Transatlantic Trade and Economic Outlook for 2021-2022
Expect bumps, but overall outlook is good…
In addition to our client work which spans the globe, the Clark-Esposito Law Firm, P.C. routinely participates in cross-border discussions, conferences, and trade seminars which provide us with something of a consensus view on trade and economic outlook. After such a challenging year, we thought we would share our takeaways on the coming year in transatlantic trade following a busy spring and early summer of discussions with our partners across the Atlantic.
First, right to the point – the outlook is very good, according to virtually everyone in transatlantic trade we have spoken with in recent weeks. The US-side economic numbers coming into summer have been unprecedented and signal an overall strong comeback for the US economy.
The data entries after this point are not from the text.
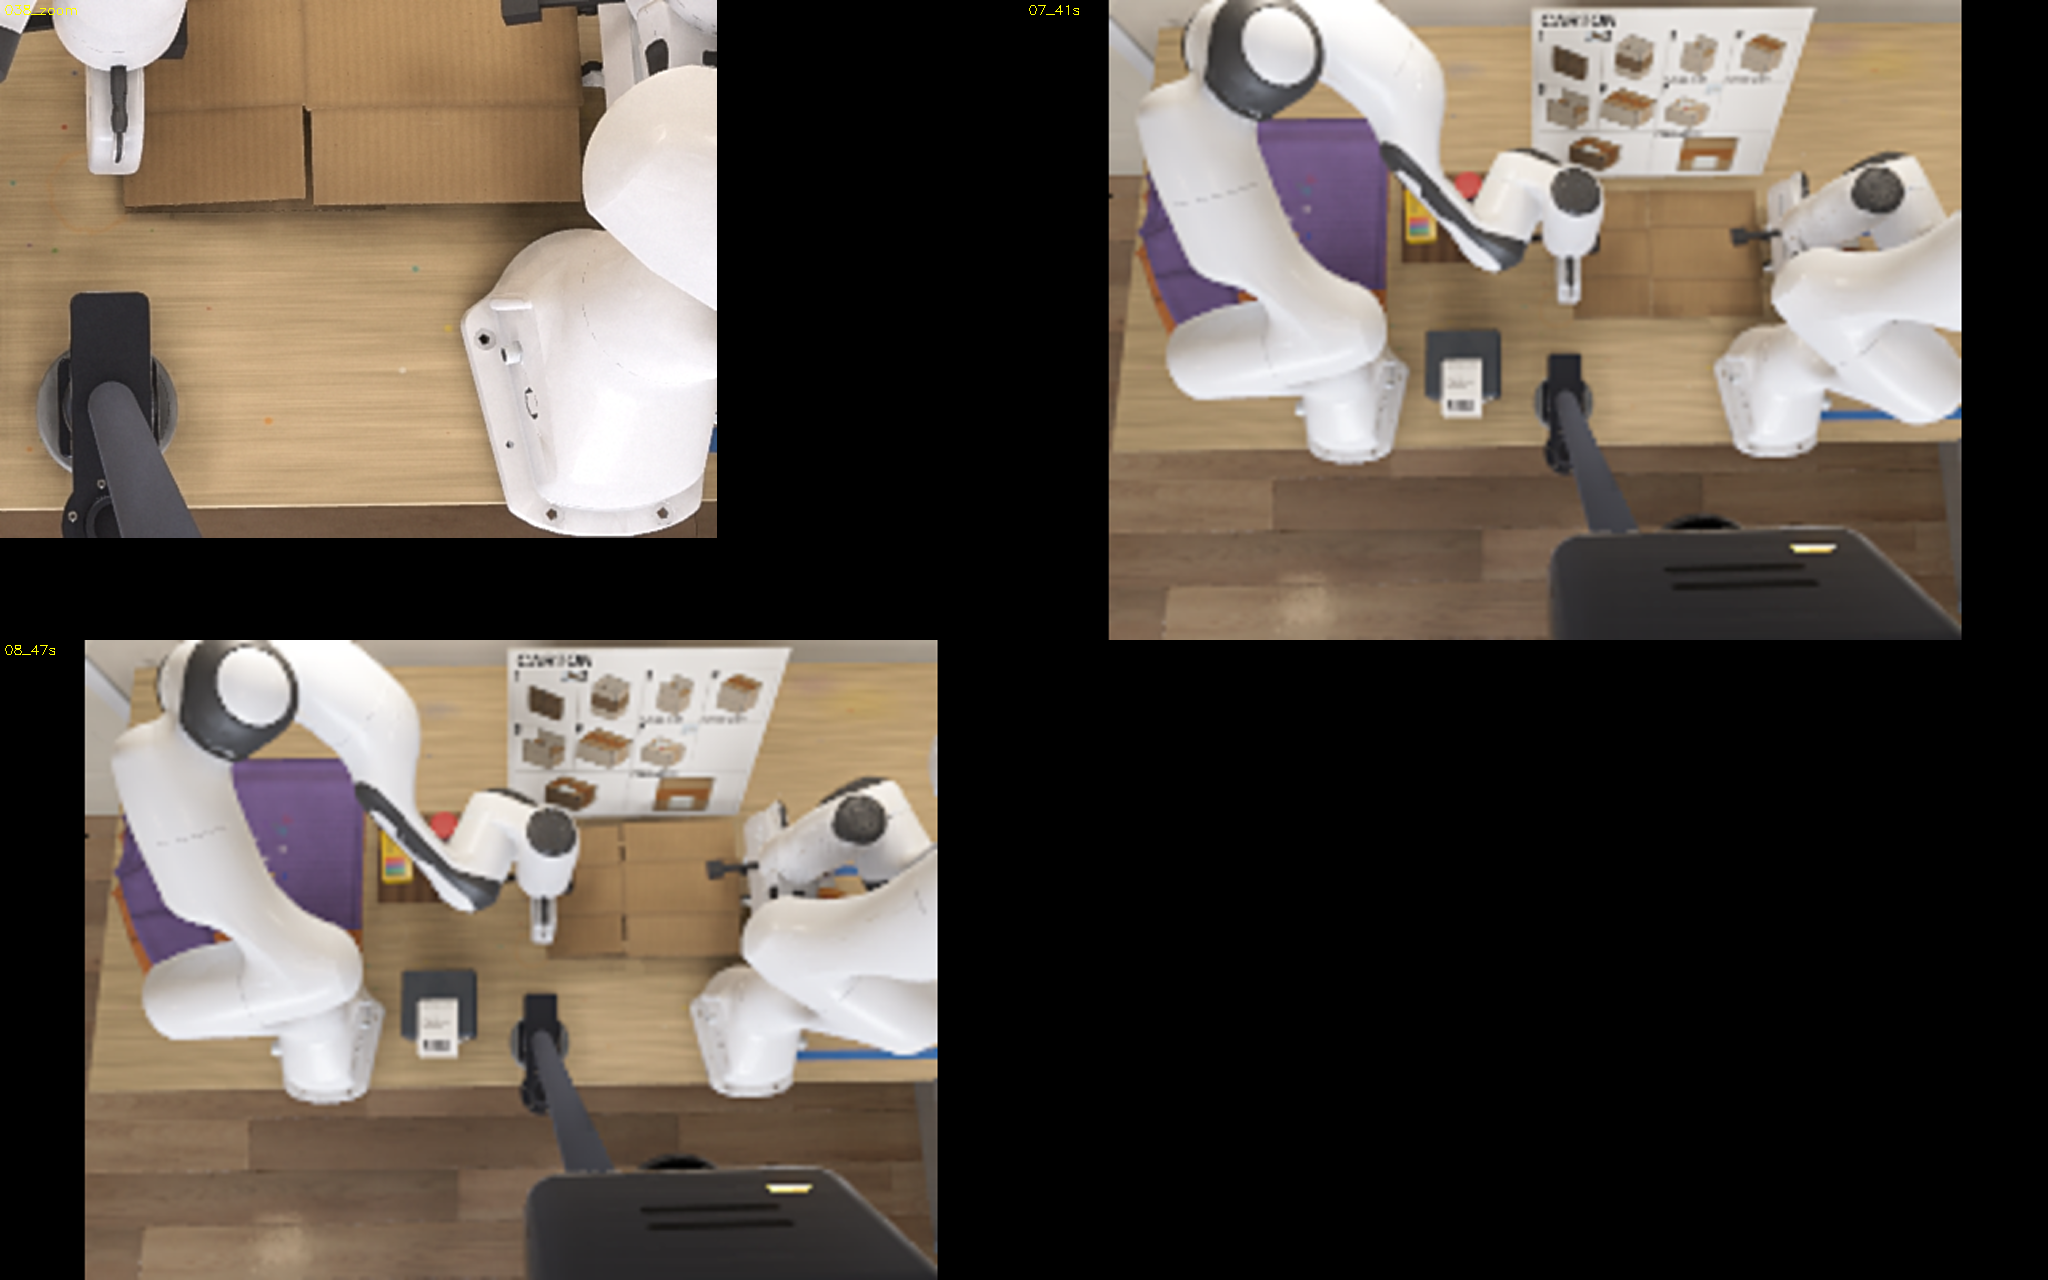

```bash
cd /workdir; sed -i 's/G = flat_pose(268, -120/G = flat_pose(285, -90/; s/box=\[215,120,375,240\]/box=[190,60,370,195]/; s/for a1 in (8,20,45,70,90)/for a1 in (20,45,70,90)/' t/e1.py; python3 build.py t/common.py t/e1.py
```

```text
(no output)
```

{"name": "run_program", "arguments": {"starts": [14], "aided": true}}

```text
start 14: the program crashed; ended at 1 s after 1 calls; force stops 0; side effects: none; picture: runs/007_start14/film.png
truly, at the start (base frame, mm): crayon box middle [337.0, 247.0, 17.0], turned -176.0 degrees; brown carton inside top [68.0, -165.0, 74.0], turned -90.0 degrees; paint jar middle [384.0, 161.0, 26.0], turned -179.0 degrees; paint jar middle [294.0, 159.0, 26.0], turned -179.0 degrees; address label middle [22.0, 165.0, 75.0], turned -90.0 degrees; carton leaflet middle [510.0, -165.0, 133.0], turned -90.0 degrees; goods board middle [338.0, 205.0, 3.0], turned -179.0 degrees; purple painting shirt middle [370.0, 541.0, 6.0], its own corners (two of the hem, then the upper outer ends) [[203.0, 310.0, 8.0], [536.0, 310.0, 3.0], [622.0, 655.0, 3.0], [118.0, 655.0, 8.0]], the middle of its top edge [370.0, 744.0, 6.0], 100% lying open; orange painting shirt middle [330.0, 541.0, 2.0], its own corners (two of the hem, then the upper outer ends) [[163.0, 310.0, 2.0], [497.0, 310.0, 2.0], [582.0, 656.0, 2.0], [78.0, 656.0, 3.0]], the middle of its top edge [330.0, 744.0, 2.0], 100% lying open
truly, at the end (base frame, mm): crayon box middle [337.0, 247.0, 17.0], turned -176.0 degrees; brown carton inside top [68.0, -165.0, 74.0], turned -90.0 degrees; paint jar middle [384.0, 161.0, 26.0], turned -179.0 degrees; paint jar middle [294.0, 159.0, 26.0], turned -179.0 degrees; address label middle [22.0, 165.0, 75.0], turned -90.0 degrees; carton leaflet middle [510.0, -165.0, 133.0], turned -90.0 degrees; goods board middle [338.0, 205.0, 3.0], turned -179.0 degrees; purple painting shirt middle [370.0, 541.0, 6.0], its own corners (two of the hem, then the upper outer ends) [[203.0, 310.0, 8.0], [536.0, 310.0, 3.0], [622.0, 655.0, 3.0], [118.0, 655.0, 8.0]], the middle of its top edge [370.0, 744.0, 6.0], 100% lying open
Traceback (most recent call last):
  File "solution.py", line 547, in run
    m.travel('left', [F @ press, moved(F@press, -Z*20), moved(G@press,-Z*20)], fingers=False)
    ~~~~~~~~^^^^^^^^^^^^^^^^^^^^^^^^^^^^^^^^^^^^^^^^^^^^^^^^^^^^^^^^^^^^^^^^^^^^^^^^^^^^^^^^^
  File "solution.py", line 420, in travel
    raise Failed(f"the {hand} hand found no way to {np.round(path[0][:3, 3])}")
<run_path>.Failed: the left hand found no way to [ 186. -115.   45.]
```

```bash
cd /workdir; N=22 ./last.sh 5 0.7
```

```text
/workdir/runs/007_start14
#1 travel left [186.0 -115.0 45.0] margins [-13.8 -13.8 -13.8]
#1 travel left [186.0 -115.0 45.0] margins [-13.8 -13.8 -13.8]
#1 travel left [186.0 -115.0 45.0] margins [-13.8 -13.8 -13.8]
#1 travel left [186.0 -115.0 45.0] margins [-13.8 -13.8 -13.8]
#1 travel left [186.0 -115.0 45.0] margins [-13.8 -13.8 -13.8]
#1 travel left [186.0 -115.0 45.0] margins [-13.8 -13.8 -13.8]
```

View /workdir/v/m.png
Notwithstanding some ongoing pressures (a labor shortage, lagging logistics networks and supply issues), CEO confidence is high with a pandemic that is increasingly in the rearview mirror. While Europe is not in quite as strong a position as the US in shaking the pandemic, signs of EU progress are materializing.
With that being said, there are some factors causing more significant long-term drag on our progress which will need to be addressed but are not necessarily pandemic-related. First, while media has focused considerable attention on the near-term labor crunch, less attention has been given to the longer term issue of shrinking US and EU workforces. Contrary to popular belief, industry will need to ramp-up automation, and fast, to outrun a dearth of labor on both sides of the Atlantic.
Additionally, there is widespread industry consensus that the new US presidential administration needs to dispense with EU tariffs on steel and aluminum, which is adding to already immense raw materials issues for manufacturers. The US-EU trade ecosphere is the largest economic entity on the planet, and many market participants are (loudly) advocating for more streamlined trade to facilitate recovery.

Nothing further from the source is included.